Author contributions: All the authors contributed to this work.

Correspondence to: Ryo Iseki, MD, Department of Urology, Tokyo Medical University, 6-7-1 Nishi-shinjuku, Shinjuku, Tokyo 160-0023, Japan. iseki@tokyo-med.ac.jp

Telephone: +81-3-33426111 Fax: +81-3-33444813

Received: September 27, 2013
Revised: November 22, 2013
Accepted: December 13, 2013
Published online: March 24, 2014
Processing time: 178 Days and 19.8 Hours

Abstract

AIM: To find risk factors of cancer in patients who had a repeat biopsy and to develop the nomogram using our cohort.

METHODS: Among 3500 patients who had a prostate biopsy over 11 years between 2000 and 2010 at our hospital, we studied a total of 807 repeat biopsy sessions in 459 patients who had at least 1 initial negative biopsy. At each biopsy session, we recorded patient age, number of previous biopsy sessions, number of biopsy cores, number of previously negative biopsy cores, months from the initial biopsy, months from the previous biopsy, serum PSA, PSA slope, digital rectal examination findings, hypoechoic lesions suspicious for a cancer on transrectal ultrasonography, total prostate volume, transitional zone (TZ) volume, PSA density, PSA TZ density and history of high grade prostatic intraepithelial neoplasia (HGPIN) or atypical small acinar proliferation (ASAP). Clinical and pathological variables were correlated with the outcome of repeat biopsies. A nomogram was developed based on logistic regression analyses and calibration was performed.

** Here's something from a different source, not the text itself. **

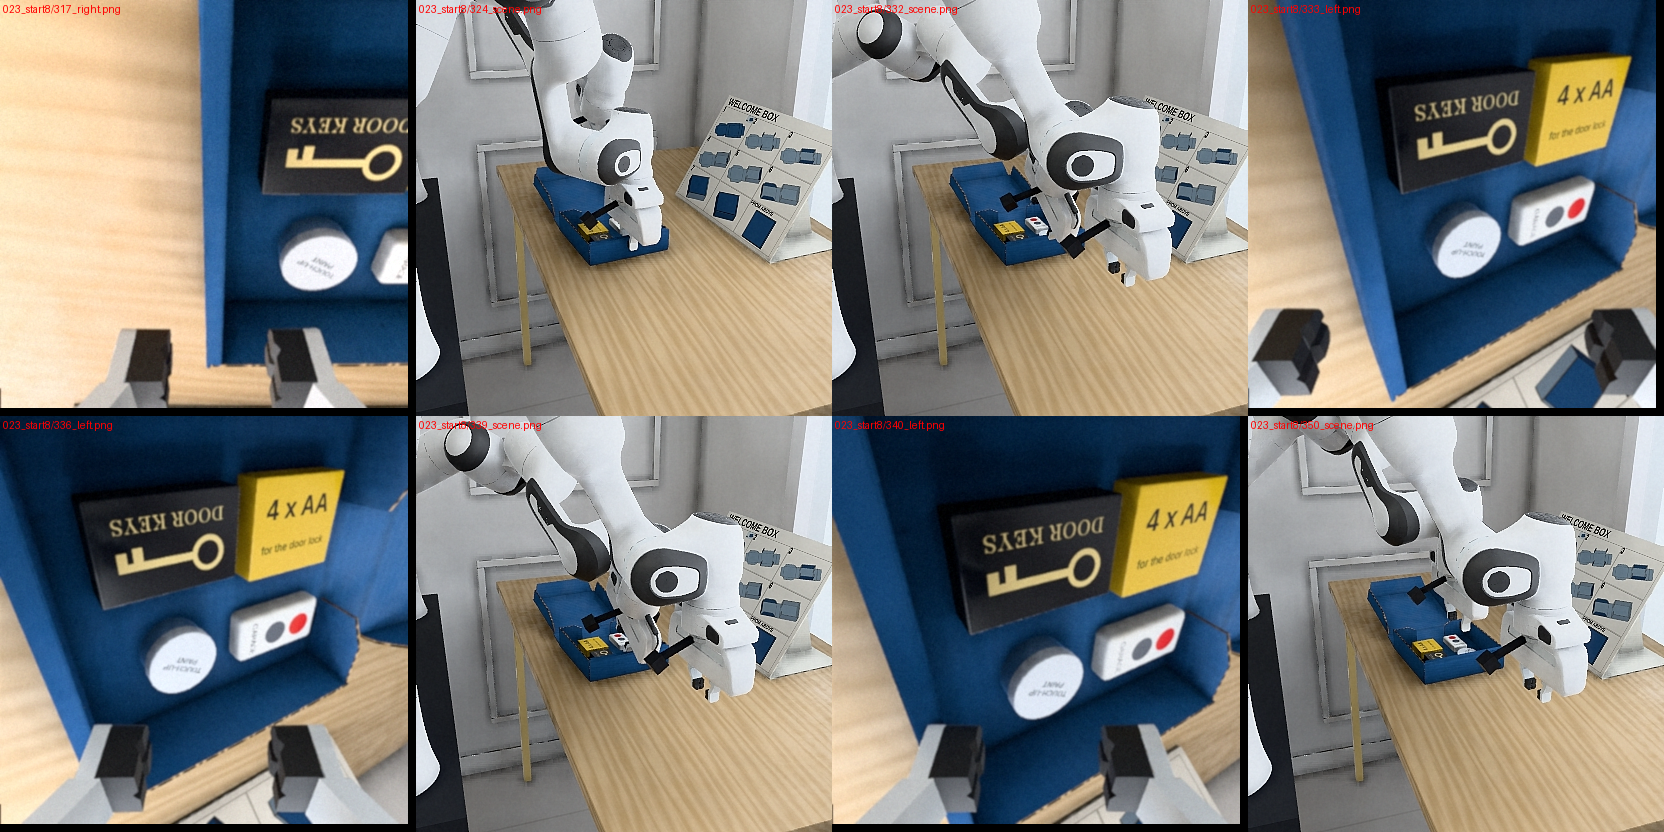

RESULTS: Overall, 17% of repeat biopsies had a cancer. With receiver operating characteristics analyses, the highest area under the curve (AUC) was obtained based on all available 13 variables, which were age, PSA, digital rectal examination, PSA density, prostate volume, TZ volume, PSA TZ density, cumulative number of biopsy cores, HGPIN, ASAP, months from previous negative biopsy, initial negative biopsy and number of biopsy cores. Based on multivariable logistic regression analysis, a nomogram was constructed with an AUC of 0.74, which was greater than that of any single risk factor. The calibration plot seemed to be good.

CONCLUSION: Our nomogram for predicting a positive repeat biopsy can provide probabilities for cancer and may help clinical judgment on whether to do a repeat prostate biopsy.

Keywords: Prostate, Repeat biopsy, Prostate cancer, Nomogram, Prostate-specific antigen

Core tip: Although prostate cancer is found in about 30% of patients at the initial biopsy session, there is a need to identify those with a negative result but who are at high risk. Although individual risk factors have been found to be associated with cancer, patient counseling requires the integration of multiple risk factors to obtain a prediction for the individual. We developed a nomogram that predicts a positive biopsy after a previous negative biopsy session. It provides a wide range of probabilities for cancer and may help clinical judgment of whether to do a repeat prostate biopsy.